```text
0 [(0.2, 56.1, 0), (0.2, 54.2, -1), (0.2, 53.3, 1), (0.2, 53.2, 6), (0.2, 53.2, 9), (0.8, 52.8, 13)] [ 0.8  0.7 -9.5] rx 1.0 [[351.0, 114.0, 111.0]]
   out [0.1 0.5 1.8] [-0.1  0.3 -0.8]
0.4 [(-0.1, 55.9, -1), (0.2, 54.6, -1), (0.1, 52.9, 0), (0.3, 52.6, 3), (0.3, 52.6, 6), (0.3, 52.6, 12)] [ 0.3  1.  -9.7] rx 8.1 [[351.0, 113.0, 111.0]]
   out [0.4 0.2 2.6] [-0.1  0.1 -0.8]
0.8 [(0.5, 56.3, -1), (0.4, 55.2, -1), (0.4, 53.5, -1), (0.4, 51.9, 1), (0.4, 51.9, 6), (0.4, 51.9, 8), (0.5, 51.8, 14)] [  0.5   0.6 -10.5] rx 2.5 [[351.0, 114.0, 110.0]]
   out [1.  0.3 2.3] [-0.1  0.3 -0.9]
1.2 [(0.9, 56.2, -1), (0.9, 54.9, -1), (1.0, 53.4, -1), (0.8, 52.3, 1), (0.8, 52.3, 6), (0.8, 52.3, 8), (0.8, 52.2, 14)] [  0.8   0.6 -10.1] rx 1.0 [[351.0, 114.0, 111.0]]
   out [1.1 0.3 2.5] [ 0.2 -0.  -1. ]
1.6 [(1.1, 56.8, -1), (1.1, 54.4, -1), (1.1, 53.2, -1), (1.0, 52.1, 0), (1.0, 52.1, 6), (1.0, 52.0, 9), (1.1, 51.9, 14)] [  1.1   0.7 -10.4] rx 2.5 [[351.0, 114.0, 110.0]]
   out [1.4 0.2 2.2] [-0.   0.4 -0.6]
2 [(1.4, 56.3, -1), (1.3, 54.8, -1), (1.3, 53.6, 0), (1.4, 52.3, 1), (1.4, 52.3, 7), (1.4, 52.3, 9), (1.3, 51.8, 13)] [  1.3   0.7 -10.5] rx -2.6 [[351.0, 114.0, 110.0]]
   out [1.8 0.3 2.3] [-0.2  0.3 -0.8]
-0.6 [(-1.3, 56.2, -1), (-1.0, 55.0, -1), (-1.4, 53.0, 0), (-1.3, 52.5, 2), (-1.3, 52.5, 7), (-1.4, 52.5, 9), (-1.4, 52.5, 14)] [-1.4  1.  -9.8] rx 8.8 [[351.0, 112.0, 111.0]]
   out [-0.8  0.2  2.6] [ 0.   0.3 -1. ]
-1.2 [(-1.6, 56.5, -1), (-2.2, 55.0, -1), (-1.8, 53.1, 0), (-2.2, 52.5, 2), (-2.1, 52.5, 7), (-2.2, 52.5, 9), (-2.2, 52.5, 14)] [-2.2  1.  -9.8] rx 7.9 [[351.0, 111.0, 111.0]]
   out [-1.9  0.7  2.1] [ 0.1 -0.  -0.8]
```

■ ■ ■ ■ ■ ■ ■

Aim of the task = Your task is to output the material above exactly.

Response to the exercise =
```text
0 [(0.2, 56.1, 0), (0.2, 54.2, -1), (0.2, 53.3, 1), (0.2, 53.2, 6), (0.2, 53.2, 9), (0.8, 52.8, 13)] [ 0.8  0.7 -9.5] rx 1.0 [[351.0, 114.0, 111.0]]
   out [0.1 0.5 1.8] [-0.1  0.3 -0.8]
0.4 [(-0.1, 55.9, -1), (0.2, 54.6, -1), (0.1, 52.9, 0), (0.3, 52.6, 3), (0.3, 52.6, 6), (0.3, 52.6, 12)] [ 0.3  1.  -9.7] rx 8.1 [[351.0, 113.0, 111.0]]
   out [0.4 0.2 2.6] [-0.1  0.1 -0.8]
0.8 [(0.5, 56.3, -1), (0.4, 55.2, -1), (0.4, 53.5, -1), (0.4, 51.9, 1), (0.4, 51.9, 6), (0.4, 51.9, 8), (0.5, 51.8, 14)] [  0.5   0.6 -10.5] rx 2.5 [[351.0, 114.0, 110.0]]
   out [1.  0.3 2.3] [-0.1  0.3 -0.9]
1.2 [(0.9, 56.2, -1), (0.9, 54.9, -1), (1.0, 53.4, -1), (0.8, 52.3, 1), (0.8, 52.3, 6), (0.8, 52.3, 8), (0.8, 52.2, 14)] [  0.8   0.6 -10.1] rx 1.0 [[351.0, 114.0, 111.0]]
   out [1.1 0.3 2.5] [ 0.2 -0.  -1. ]
1.6 [(1.1, 56.8, -1), (1.1, 54.4, -1), (1.1, 53.2, -1), (1.0, 52.1, 0), (1.0, 52.1, 6), (1.0, 52.0, 9), (1.1, 51.9, 14)] [  1.1   0.7 -10.4] rx 2.5 [[351.0, 114.0, 110.0]]
   out [1.4 0.2 2.2] [-0.   0.4 -0.6]
2 [(1.4, 56.3, -1), (1.3, 54.8, -1), (1.3, 53.6, 0), (1.4, 52.3, 1), (1.4, 52.3, 7), (1.4, 52.3, 9), (1.3, 51.8, 13)] [  1.3   0.7 -10.5] rx -2.6 [[351.0, 114.0, 110.0]]
   out [1.8 0.3 2.3] [-0.2  0.3 -0.8]
-0.6 [(-1.3, 56.2, -1), (-1.0, 55.0, -1), (-1.4, 53.0, 0), (-1.3, 52.5, 2), (-1.3, 52.5, 7), (-1.4, 52.5, 9), (-1.4, 52.5, 14)] [-1.4  1.  -9.8] rx 8.8 [[351.0, 112.0, 111.0]]
   out [-0.8  0.2  2.6] [ 0.   0.3 -1. ]
-1.2 [(-1.6, 56.5, -1), (-2.2, 55.0, -1), (-1.8, 53.1, 0), (-2.2, 52.5, 2), (-2.1, 52.5, 7), (-2.2, 52.5, 9), (-2.2, 52.5, 14)] [-2.2  1.  -9.8] rx 7.9 [[351.0, 111.0, 111.0]]
   out [-1.9  0.7  2.1] [ 0.1 -0.  -0.8]
```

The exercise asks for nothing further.